Throwing a robe over his shoulders and pulling his hat well down over his eyes, the lad pushed the silken curtains aside and began working his way toward the front, beating against the human tide that had set in against him, wet, dripping, but good natured.

"Going to have a wet night," observed Teddy, whom he met at the entrance to the menagerie tent.

"Looks that way. But never mind; I'll share my rubber coat with you. We can put it over us and sit up to sleep. That will make a waterproof tent. Perhaps we may be able to find a stake or something to stick up in the middle of the coat."

"But the canvas under us will be soaked," grumbled Teddy. "We'll be wetter than ever."

"We'll gather some straw and tie it up in a tight bundle to put under us when we get located.

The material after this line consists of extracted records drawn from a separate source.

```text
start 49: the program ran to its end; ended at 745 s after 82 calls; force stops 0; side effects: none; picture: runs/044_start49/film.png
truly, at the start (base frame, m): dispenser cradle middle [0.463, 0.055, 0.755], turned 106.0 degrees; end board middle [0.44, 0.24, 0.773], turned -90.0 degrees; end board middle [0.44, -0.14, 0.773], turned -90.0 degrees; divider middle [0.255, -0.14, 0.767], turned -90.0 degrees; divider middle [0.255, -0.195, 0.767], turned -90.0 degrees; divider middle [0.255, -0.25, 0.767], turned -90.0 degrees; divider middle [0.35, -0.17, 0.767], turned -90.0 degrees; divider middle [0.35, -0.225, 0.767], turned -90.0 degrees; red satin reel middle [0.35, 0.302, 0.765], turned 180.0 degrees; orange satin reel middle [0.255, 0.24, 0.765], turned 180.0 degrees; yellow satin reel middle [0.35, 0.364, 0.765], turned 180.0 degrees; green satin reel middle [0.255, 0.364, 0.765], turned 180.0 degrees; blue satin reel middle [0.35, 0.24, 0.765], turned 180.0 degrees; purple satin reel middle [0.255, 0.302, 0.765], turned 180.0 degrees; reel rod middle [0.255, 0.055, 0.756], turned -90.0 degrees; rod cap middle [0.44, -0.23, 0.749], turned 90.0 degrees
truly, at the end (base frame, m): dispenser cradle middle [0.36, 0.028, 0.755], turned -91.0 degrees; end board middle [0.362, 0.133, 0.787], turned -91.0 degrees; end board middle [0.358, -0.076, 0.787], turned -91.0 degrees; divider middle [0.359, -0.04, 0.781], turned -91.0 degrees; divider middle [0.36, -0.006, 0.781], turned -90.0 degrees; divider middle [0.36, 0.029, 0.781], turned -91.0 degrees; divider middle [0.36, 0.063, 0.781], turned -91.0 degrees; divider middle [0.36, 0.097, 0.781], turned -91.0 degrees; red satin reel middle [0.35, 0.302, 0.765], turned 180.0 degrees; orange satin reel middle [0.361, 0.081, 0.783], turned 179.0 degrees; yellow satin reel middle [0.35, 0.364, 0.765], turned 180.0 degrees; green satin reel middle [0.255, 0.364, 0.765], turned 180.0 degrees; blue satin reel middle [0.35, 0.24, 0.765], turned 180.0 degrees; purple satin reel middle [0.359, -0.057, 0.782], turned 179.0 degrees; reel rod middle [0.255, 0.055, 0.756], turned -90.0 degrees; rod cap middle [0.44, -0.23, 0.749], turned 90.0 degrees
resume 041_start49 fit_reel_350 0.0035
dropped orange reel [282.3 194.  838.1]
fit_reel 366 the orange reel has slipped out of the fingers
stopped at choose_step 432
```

There goes the band. I must be off, or you'll hear Emperor screaming for me."

"He's at it now. Hear him?"

"I couldn't well help hearing that roar," laughed Phil, starting off on a run.

The grand entry was made, Phil crouching low in the bonnet on the big beast's head. It was an uncomfortable position, but he did not mind it in the least. The only thing that troubled Phil was the fear that the head gear might become disarranged and spoil the effect of his surprise. There were many in the tent who had seen him make his flight at the afternoon performance, and had returned with their friends almost solely to witness the pretty spectacle again.